INDIANA UNIVERSITY ALUMNUS NAMED NEW U.S. AMBASSADOR TO RUSSIA
NOTE: Professor Alexander Rabinowitch will be attending the swearing-in ceremony on Tuesday (Sept. 2) and can be reached for comment that evening at 812-339-8575.
BLOOMINGTON, Ind. -- James F. Collins (M.A. 1964), an alumnus of Indiana University's
Russian and East European Institute (REEI) and Department of History, will be confirmed
Tuesday (Sept. 2) as the new U.S. ambassador to Russia. The swearing-in ceremony will be held
at 11:30 a.m. in the State Department Treaty Room, 2201 C St. NW, Washington, D.C.
Collins, who speaks Russian, German and Turkish, assumes the ambassadorship after four years
as ambassador-at-large to the new independent states of the former Soviet Union, and three years
as deputy chief of mission at the American embassy in Moscow. He has also served on the staff of
the National Security Council and is a former director of the State Department's operations
center.
"We are pleased to see another member of our alumni family succeed," said IU President Myles
Brand of Collins' appointment. "He joins a distinguished group of IU graduates who play a
leading role in world affairs. Indiana University has a tradition of excellence in the study of
Eastern Europe, including Russia, and Ambassador Collins' alma mater stands ready to assist him
as he assumes his duties. We offer him our best wishes for success."
Patrick O'Meara, dean of International Programs at IU, noted that the university "is doubly
honored by the appointment. "Not only is James Collins a graduate of IU," said O'Meara, "but so
is his wife, Naomi, who until recently served as executive director of NAFSA: Association of
International Educators." Naomi Feldman Collins earned her Ph.D. in British history from IU in
1970. The Collinses have two sons, Robert and Jonathan.
A native of Aurora, Ill., Collins earned his bachelor's degree from Harvard University. Before
joining the State Department, he worked as an assistant professor at the U.S. Naval Academy. His
honors include distinguished, superior and meritorious honor awards.
"He was a very hard worker, very bright and very determined," said Alexander Rabinowitch, who
was a friend and IU classmate of Collins' and also a former director of the institute. "I think those
qualities have served him well. I've been with him one or two times at the Moscow embassy. He
worked like a bear then and he works like a bear now."

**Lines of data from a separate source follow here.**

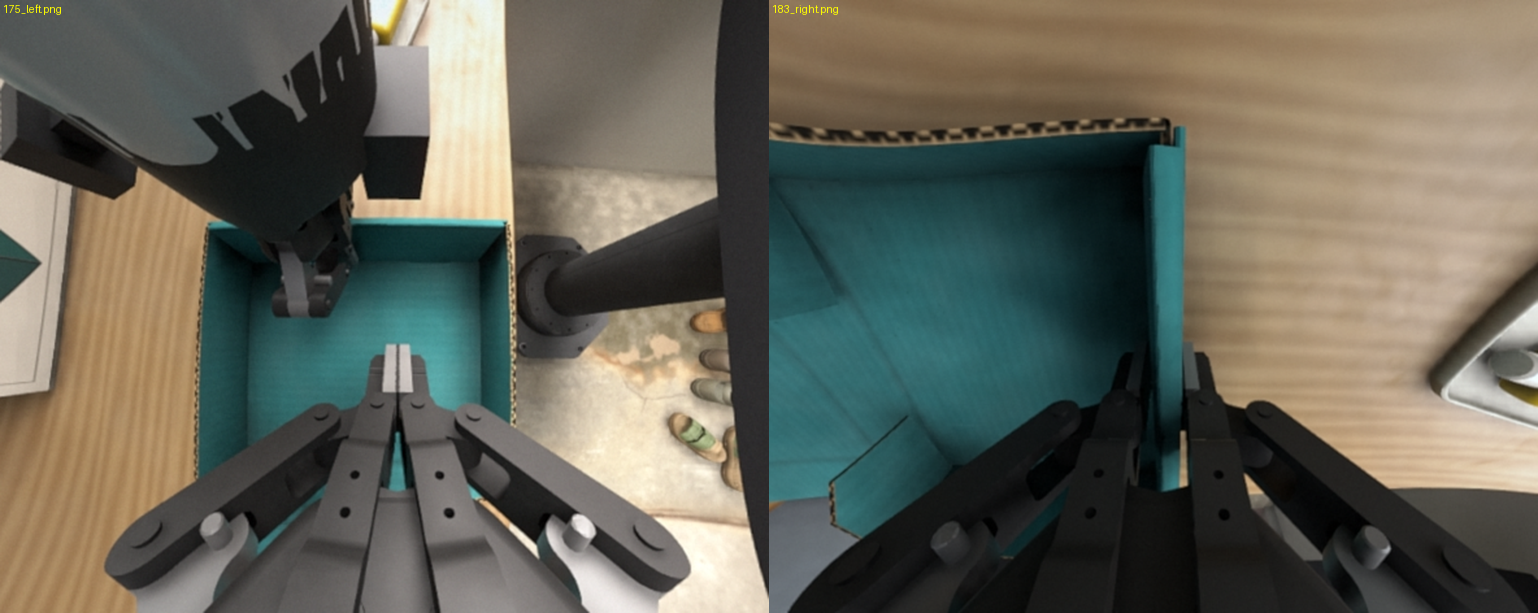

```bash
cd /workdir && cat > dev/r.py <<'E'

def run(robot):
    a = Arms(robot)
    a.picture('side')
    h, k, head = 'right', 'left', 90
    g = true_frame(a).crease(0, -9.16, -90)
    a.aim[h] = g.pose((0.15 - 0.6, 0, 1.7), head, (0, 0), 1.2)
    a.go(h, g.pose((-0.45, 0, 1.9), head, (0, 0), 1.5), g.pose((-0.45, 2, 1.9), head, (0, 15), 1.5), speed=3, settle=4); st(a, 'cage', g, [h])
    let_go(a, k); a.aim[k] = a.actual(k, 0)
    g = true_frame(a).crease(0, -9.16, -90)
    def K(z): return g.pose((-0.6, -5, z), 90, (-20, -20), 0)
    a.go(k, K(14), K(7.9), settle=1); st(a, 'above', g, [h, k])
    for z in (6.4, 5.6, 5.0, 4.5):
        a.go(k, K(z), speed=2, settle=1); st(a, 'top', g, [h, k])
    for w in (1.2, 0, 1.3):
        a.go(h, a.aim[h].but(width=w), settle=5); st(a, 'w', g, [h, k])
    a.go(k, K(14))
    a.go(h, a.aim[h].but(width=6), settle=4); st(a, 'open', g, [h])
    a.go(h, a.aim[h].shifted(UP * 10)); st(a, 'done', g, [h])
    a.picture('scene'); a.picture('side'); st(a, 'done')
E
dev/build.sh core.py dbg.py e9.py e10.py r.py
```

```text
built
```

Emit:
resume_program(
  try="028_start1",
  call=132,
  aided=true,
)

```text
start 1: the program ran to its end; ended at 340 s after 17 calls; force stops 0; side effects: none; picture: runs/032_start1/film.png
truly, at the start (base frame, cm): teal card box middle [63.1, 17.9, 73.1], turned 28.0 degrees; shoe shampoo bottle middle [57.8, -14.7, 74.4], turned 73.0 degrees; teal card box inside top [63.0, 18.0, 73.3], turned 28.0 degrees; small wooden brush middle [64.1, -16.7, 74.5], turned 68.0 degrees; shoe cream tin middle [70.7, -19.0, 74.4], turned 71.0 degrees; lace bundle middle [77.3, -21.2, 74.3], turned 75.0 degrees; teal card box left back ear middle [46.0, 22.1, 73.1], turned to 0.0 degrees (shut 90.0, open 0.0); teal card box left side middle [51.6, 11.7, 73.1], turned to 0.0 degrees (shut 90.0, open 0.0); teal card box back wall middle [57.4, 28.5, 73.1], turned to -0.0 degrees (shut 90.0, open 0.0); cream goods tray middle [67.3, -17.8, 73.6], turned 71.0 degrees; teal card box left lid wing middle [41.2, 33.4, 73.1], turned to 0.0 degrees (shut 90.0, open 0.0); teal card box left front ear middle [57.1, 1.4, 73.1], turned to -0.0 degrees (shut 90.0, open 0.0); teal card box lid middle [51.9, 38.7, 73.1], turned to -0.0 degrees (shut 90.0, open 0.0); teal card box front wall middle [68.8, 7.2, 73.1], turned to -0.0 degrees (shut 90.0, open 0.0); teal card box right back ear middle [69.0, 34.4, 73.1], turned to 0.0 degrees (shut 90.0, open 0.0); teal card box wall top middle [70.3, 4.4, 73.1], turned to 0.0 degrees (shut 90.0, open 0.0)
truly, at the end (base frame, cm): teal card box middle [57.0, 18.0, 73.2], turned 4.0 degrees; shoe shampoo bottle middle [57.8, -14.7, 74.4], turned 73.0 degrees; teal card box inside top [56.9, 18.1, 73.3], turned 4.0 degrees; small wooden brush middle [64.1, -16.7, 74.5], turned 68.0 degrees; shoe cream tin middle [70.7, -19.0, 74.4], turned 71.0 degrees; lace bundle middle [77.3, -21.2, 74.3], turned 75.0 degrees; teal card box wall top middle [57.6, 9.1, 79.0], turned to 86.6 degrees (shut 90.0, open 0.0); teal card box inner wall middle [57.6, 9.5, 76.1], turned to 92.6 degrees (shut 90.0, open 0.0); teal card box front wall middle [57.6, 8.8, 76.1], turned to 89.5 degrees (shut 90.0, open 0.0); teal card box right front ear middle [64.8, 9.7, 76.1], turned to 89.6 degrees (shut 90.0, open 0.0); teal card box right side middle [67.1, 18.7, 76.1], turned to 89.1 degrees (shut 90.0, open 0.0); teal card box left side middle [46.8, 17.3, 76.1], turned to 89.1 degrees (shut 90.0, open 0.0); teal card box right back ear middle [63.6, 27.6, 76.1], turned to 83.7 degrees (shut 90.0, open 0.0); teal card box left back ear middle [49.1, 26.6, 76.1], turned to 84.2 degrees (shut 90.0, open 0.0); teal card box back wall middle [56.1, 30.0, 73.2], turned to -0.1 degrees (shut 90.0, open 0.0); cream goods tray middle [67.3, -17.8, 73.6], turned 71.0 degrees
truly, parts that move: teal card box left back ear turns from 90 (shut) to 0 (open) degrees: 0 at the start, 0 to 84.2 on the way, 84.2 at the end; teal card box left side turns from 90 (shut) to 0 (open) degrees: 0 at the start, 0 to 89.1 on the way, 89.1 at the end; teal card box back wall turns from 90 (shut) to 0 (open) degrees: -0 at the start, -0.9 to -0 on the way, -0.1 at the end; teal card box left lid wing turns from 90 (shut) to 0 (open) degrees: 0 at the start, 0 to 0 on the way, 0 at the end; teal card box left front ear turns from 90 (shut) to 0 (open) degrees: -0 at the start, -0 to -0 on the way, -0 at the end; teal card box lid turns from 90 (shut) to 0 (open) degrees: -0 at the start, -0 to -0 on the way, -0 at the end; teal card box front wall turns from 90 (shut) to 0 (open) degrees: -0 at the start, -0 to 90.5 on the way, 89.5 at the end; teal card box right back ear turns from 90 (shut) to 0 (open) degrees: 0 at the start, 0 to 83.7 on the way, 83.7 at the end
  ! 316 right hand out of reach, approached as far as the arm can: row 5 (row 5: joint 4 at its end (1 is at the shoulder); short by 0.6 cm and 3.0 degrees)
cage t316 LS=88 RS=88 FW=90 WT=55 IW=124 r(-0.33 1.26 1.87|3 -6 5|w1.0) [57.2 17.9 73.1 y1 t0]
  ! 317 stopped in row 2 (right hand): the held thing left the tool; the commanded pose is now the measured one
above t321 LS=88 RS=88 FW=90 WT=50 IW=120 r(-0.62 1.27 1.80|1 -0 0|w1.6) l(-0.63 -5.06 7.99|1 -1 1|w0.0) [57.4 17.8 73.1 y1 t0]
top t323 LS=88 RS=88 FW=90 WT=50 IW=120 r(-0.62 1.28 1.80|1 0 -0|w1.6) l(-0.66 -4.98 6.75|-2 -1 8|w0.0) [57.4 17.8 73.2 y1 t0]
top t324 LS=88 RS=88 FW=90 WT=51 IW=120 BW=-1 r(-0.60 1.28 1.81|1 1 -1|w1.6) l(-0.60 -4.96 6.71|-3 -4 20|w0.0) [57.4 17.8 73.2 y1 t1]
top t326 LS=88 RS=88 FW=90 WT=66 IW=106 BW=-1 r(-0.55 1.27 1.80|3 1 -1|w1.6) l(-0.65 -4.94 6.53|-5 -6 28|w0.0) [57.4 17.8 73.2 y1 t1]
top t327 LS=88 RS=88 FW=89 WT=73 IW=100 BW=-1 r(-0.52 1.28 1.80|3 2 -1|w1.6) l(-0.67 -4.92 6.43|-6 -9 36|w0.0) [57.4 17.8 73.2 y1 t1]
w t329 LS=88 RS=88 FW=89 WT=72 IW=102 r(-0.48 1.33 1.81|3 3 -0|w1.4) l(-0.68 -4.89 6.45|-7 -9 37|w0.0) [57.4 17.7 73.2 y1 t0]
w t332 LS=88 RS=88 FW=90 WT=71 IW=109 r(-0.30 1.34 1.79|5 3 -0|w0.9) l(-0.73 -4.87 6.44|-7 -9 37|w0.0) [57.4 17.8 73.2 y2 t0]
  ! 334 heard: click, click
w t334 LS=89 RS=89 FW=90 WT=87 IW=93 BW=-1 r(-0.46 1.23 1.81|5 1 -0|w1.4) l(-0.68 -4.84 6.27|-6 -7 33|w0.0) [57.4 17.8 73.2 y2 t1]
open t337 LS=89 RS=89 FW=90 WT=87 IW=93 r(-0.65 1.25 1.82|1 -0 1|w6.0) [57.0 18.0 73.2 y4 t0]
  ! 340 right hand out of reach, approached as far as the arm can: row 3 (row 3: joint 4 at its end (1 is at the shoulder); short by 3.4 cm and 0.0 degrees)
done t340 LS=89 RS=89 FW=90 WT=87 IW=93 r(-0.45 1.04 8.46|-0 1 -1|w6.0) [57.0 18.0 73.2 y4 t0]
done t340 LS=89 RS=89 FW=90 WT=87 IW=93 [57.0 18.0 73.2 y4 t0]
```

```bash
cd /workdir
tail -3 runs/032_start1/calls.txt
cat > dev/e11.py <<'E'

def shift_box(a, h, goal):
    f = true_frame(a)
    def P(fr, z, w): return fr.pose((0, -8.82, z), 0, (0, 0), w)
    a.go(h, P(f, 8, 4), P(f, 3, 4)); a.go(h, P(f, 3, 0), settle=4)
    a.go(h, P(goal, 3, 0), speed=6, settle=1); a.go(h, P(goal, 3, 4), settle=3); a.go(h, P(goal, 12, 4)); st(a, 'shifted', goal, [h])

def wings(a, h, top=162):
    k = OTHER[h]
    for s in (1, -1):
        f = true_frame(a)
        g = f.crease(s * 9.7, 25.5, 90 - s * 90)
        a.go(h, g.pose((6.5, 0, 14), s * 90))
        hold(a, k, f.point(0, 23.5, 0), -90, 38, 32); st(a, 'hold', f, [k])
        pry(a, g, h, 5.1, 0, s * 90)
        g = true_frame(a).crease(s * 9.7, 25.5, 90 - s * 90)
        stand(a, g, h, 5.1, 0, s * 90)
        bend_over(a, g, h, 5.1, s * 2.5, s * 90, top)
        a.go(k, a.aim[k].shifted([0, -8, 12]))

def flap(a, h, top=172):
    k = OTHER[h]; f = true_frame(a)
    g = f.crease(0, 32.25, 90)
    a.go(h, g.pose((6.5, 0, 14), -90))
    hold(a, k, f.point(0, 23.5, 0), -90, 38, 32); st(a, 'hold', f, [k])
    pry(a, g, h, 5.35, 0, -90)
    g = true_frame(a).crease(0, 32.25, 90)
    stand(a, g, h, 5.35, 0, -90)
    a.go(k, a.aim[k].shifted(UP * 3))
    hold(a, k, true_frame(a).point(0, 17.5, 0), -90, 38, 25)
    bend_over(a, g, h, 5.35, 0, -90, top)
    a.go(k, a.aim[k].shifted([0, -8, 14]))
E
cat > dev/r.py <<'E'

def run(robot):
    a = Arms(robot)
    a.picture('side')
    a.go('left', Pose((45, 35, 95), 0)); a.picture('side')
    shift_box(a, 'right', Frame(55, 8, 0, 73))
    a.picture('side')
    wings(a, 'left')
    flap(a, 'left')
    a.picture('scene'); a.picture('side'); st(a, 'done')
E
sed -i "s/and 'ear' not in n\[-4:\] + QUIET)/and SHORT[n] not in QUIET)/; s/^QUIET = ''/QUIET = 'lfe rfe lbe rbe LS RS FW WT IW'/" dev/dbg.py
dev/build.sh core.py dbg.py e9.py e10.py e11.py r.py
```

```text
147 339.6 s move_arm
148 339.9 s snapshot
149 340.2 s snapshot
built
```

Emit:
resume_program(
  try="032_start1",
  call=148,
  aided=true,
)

At IU in the 1960s, Collins studied with some of the leading specialists in Russian affairs,
including the late Robert F. Byrnes, Distinguished Professor and founding director of REEI, and
Professor Emeritus Darrell Hammer, a well-known scholar of Soviet and Russian politics.
"The institute has one of the largest and most diverse groups of specialists in Russian history in
the country," Rabinowitch said. "Some faculty have purely academic backgrounds and some have
government backgrounds, so students are exposed to a lot of different influences and
perspectives. For example, Bob Byrnes, who was one of Jim's mentors, had been a consultant to
the CIA. John Thompson, who mentored both Jim and me, had been in the foreign service. They
were both also very good historians."
The interdisciplinary nature of the institute is just one of its strengths, as are the dedication and
commitment of its faculty and staff, O'Meara said. "They are continuing a legacy that began when
IU Chancellor Herman Wells supported the institute at a time when McCarthy-era politics made it
unpopular to study Russia."
Collins' most recent visit to campus was in May 1996 after he delivered the keynote address at an
REEI-sponsored forum in Indianapolis, "Russian Presidential Elections 1996: International
Business and Policy Implications."
"The talk, in which Collins laid out U.S. policy toward Russia and the other states of the region,
was warmly received by the nearly 100 guests from the Indianapolis business, government and
professional communities," said current REEI Director David Ransel. "This forum was just one in
a continuing series of informational meetings sponsored by REEI that bring many leading
government and academic specialists to Indiana each year."